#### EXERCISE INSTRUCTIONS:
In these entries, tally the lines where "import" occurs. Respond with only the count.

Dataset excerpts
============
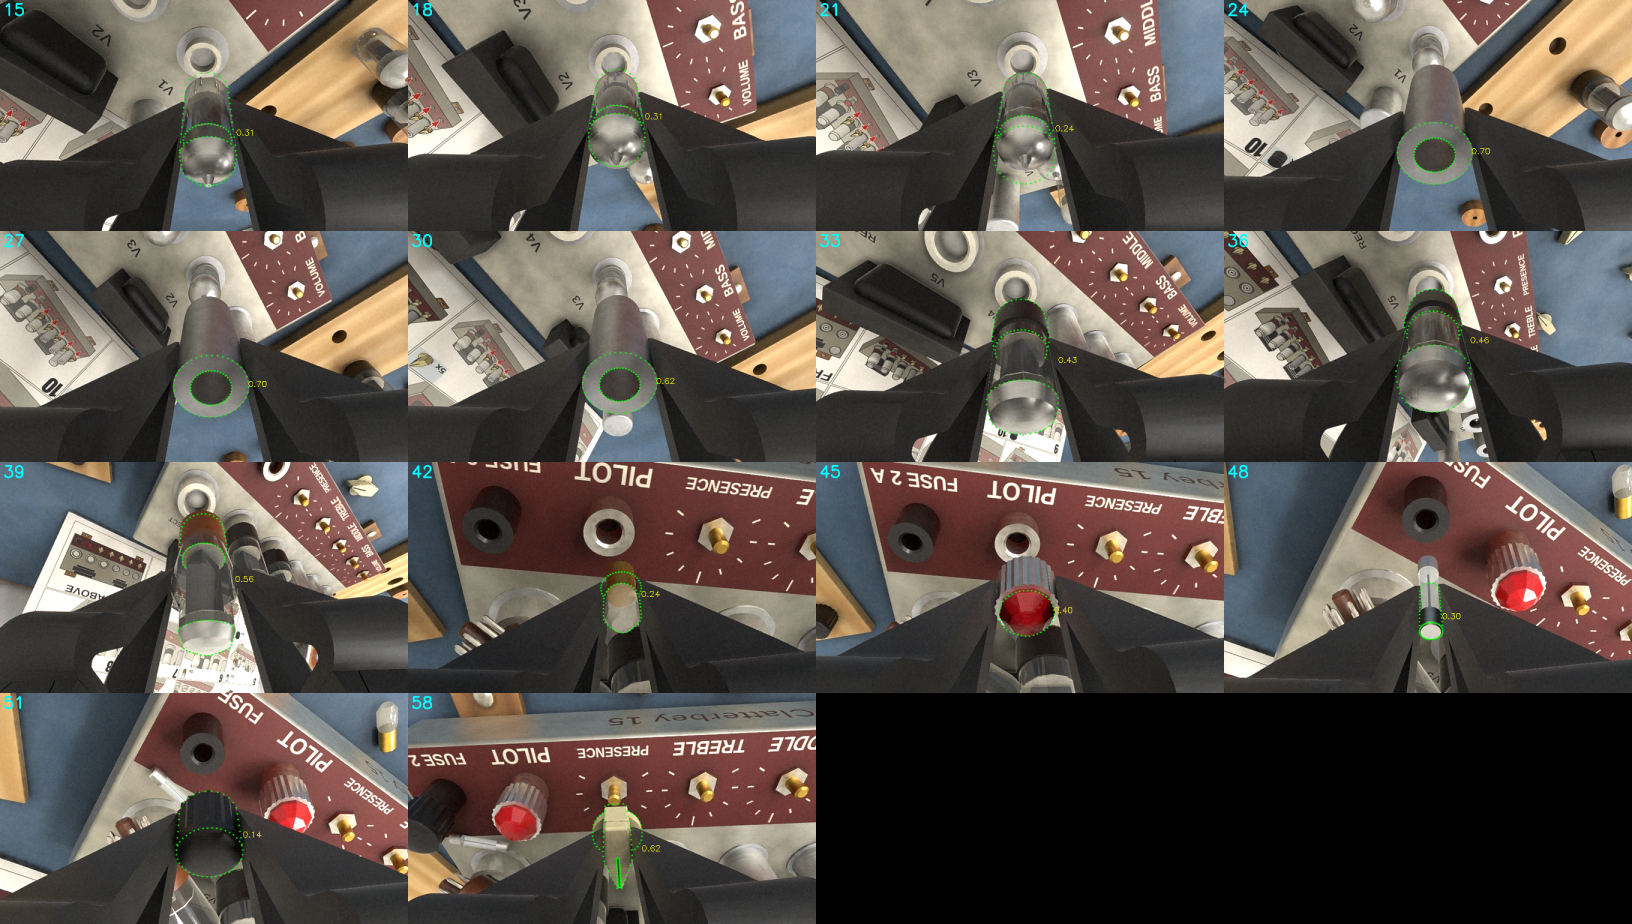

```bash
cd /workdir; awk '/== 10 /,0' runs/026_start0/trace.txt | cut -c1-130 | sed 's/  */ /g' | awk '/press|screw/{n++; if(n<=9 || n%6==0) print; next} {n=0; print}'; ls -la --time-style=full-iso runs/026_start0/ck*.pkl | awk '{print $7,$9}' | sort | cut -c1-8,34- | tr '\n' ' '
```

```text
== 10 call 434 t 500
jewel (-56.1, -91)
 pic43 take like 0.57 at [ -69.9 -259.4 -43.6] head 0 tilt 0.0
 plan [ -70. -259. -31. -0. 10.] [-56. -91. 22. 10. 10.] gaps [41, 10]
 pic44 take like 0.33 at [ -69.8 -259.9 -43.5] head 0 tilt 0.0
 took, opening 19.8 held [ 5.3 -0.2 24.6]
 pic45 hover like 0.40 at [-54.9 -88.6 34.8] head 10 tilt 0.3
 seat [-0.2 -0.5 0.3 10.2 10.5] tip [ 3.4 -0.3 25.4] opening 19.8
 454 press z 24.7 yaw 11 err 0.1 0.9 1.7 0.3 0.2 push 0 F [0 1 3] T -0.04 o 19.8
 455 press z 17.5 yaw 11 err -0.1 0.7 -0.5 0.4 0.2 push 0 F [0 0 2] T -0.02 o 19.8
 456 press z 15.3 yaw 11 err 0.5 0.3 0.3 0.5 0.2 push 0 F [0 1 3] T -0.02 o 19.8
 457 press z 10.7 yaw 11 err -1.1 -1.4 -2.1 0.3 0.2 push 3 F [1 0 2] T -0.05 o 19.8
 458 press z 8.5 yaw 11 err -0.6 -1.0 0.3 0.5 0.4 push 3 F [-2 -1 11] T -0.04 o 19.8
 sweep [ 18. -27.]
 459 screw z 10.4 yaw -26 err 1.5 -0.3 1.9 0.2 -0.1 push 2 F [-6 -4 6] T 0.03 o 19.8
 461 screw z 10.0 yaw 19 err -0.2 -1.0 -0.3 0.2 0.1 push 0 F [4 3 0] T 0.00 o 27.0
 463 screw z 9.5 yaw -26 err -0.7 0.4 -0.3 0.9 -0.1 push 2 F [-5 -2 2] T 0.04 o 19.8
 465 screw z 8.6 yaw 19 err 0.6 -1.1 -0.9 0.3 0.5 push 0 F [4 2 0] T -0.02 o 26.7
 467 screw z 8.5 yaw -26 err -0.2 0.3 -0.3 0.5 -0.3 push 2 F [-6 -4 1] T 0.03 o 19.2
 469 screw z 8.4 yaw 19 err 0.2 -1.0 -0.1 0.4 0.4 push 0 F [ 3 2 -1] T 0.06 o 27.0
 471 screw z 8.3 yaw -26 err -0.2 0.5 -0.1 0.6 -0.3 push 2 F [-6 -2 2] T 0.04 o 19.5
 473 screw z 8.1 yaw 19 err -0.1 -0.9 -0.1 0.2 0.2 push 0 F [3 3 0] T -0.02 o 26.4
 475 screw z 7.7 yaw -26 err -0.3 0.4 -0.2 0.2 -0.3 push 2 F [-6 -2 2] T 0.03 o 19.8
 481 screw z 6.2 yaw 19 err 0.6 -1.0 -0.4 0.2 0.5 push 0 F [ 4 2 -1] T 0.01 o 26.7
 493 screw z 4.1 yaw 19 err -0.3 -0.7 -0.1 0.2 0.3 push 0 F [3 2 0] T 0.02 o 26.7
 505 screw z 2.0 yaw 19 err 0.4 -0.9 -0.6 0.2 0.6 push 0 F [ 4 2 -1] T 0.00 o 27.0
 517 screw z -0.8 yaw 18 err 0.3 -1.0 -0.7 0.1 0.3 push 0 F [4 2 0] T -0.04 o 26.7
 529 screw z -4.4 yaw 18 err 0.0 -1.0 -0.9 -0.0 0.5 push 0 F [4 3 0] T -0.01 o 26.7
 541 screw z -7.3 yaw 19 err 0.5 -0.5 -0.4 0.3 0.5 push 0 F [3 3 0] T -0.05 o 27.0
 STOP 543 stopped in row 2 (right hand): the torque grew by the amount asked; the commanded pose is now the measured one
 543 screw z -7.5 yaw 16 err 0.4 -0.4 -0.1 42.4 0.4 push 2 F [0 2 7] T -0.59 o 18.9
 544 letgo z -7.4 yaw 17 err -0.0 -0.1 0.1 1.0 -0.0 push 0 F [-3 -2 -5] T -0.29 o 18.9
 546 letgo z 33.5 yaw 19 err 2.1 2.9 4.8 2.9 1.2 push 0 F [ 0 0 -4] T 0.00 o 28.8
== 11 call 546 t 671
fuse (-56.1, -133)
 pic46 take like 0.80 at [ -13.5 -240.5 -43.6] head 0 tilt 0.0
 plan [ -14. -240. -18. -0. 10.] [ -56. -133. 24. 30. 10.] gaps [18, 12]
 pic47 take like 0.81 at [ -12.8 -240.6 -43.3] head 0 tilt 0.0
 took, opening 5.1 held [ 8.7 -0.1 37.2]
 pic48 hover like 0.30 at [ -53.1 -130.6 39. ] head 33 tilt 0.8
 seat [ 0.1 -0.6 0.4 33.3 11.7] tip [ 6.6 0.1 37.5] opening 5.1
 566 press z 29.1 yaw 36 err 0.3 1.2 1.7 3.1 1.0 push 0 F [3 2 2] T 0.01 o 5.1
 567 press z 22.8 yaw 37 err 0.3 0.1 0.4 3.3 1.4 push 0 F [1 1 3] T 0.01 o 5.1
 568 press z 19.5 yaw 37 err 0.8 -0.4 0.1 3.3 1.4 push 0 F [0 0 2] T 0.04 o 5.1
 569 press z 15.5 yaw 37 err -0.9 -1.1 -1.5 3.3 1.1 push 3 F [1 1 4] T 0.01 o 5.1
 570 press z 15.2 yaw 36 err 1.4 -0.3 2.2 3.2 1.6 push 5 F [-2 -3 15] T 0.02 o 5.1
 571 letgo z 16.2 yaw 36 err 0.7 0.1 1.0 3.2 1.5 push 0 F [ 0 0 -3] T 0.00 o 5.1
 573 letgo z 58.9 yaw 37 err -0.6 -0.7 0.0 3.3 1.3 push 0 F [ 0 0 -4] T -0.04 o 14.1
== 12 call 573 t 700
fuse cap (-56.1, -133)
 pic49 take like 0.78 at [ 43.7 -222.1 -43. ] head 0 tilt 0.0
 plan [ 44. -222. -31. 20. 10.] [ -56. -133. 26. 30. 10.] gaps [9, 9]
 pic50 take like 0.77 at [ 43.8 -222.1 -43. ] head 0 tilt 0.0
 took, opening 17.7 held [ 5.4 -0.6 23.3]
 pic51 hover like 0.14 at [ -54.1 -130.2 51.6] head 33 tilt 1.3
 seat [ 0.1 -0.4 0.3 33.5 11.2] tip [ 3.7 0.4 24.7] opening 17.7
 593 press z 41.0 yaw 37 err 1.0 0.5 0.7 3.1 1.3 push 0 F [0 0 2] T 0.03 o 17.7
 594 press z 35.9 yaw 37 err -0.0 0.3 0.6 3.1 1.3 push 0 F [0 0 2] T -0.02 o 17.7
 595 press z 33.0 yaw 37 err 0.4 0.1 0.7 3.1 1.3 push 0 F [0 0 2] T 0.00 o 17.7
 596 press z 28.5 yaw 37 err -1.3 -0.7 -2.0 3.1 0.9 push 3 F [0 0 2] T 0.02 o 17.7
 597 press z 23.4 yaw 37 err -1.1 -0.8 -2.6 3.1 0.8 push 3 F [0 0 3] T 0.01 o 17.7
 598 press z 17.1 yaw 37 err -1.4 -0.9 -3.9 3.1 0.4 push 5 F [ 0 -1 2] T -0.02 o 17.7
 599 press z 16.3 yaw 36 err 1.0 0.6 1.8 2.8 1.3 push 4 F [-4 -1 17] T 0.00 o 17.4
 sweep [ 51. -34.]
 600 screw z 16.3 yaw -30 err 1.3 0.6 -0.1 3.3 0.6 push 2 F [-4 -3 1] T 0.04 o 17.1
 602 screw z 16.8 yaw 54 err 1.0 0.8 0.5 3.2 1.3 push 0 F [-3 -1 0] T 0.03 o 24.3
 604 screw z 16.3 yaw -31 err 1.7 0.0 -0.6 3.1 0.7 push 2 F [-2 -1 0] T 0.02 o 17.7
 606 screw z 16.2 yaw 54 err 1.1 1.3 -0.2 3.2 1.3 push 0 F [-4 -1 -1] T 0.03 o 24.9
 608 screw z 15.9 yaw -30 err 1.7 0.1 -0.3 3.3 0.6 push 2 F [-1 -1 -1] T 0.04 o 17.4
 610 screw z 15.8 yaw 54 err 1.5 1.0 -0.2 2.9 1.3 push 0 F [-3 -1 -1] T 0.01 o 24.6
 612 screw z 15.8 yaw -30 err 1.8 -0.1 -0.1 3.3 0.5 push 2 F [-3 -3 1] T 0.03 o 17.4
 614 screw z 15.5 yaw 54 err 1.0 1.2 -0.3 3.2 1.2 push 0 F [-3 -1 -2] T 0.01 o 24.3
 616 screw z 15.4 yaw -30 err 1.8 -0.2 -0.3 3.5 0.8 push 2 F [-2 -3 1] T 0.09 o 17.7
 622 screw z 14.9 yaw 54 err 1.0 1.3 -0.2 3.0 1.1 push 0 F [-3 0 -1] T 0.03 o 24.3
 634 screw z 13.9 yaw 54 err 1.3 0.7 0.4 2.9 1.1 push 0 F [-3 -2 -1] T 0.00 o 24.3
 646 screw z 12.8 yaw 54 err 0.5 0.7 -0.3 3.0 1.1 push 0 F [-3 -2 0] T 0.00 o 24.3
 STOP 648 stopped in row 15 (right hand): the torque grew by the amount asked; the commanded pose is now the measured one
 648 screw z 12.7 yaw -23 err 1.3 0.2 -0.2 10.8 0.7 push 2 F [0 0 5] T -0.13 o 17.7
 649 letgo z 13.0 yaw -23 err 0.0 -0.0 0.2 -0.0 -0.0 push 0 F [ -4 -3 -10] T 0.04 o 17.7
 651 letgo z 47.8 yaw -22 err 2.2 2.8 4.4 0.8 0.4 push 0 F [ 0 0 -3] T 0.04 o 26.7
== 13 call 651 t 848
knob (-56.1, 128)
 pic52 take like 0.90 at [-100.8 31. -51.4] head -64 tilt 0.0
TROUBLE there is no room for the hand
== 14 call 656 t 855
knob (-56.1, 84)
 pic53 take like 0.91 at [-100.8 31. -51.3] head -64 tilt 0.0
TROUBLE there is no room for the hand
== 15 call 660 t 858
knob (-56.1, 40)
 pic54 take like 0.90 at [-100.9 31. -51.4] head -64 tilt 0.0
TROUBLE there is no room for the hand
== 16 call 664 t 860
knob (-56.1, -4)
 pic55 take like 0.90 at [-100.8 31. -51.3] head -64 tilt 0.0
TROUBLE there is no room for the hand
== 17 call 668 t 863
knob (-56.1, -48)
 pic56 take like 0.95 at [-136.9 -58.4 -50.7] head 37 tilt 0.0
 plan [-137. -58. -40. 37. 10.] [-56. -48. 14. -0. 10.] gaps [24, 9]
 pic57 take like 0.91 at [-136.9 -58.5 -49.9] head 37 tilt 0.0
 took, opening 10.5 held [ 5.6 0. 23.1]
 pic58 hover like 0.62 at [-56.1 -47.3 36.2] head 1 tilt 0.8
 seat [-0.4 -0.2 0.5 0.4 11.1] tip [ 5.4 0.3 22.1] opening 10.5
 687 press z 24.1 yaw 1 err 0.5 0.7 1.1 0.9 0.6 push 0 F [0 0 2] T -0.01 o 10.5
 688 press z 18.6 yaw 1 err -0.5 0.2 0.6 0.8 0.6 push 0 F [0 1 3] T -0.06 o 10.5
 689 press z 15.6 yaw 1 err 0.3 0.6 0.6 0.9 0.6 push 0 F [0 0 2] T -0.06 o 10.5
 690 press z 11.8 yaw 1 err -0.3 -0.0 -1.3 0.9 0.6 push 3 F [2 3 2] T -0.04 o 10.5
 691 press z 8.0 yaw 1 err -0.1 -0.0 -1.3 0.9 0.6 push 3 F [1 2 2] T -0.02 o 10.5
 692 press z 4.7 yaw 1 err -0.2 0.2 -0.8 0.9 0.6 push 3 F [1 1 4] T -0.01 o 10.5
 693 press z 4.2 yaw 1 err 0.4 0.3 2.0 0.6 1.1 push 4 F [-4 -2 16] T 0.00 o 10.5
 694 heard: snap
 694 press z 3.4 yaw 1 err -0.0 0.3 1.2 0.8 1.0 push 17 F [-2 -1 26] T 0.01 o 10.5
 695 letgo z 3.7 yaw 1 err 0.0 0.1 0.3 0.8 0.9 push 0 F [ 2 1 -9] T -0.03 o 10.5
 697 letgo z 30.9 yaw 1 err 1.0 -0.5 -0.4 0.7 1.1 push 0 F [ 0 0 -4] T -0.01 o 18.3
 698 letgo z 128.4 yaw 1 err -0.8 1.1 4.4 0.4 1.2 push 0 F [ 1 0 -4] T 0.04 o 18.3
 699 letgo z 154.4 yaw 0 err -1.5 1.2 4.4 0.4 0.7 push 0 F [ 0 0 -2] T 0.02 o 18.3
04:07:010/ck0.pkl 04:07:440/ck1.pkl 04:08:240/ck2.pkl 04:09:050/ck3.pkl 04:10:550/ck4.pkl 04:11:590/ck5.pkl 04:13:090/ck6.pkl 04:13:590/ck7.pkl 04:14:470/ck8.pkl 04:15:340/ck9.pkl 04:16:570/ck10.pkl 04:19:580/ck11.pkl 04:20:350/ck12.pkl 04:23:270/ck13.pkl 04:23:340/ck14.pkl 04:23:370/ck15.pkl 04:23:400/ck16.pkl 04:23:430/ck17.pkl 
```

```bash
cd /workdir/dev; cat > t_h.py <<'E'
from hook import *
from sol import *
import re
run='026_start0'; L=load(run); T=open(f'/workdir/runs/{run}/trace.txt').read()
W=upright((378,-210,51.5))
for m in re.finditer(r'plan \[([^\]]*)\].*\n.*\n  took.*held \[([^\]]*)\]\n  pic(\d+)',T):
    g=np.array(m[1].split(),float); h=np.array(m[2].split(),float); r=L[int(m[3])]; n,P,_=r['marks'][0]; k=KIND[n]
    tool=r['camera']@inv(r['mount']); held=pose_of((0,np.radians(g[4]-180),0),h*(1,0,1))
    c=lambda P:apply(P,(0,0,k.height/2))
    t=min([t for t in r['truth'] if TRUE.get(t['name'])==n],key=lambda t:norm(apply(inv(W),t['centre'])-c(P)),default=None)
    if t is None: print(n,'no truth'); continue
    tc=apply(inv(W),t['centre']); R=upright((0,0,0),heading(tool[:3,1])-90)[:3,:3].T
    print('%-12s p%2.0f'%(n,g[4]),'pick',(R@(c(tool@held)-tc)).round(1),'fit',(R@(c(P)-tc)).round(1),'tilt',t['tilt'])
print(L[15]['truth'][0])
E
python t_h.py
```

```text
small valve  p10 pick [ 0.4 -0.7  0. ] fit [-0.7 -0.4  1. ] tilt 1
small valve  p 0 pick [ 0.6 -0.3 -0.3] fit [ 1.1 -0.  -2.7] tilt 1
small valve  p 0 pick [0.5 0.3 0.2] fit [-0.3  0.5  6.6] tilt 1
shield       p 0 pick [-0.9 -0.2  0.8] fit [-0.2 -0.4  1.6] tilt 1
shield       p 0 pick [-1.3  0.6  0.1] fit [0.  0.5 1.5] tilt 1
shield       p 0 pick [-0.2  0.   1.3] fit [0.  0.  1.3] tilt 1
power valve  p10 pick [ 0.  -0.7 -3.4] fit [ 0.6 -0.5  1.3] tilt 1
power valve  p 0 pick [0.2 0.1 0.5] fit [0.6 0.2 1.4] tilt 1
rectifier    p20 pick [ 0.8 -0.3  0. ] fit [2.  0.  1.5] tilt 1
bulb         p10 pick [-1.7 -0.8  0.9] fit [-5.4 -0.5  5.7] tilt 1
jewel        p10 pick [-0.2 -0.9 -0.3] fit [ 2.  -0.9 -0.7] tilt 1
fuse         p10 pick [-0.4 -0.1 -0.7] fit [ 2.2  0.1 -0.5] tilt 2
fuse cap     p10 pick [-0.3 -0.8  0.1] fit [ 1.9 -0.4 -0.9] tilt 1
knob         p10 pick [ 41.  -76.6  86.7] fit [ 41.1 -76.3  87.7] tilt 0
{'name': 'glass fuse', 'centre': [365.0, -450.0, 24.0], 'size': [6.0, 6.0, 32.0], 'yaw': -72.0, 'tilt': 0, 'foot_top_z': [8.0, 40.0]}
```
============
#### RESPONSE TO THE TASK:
3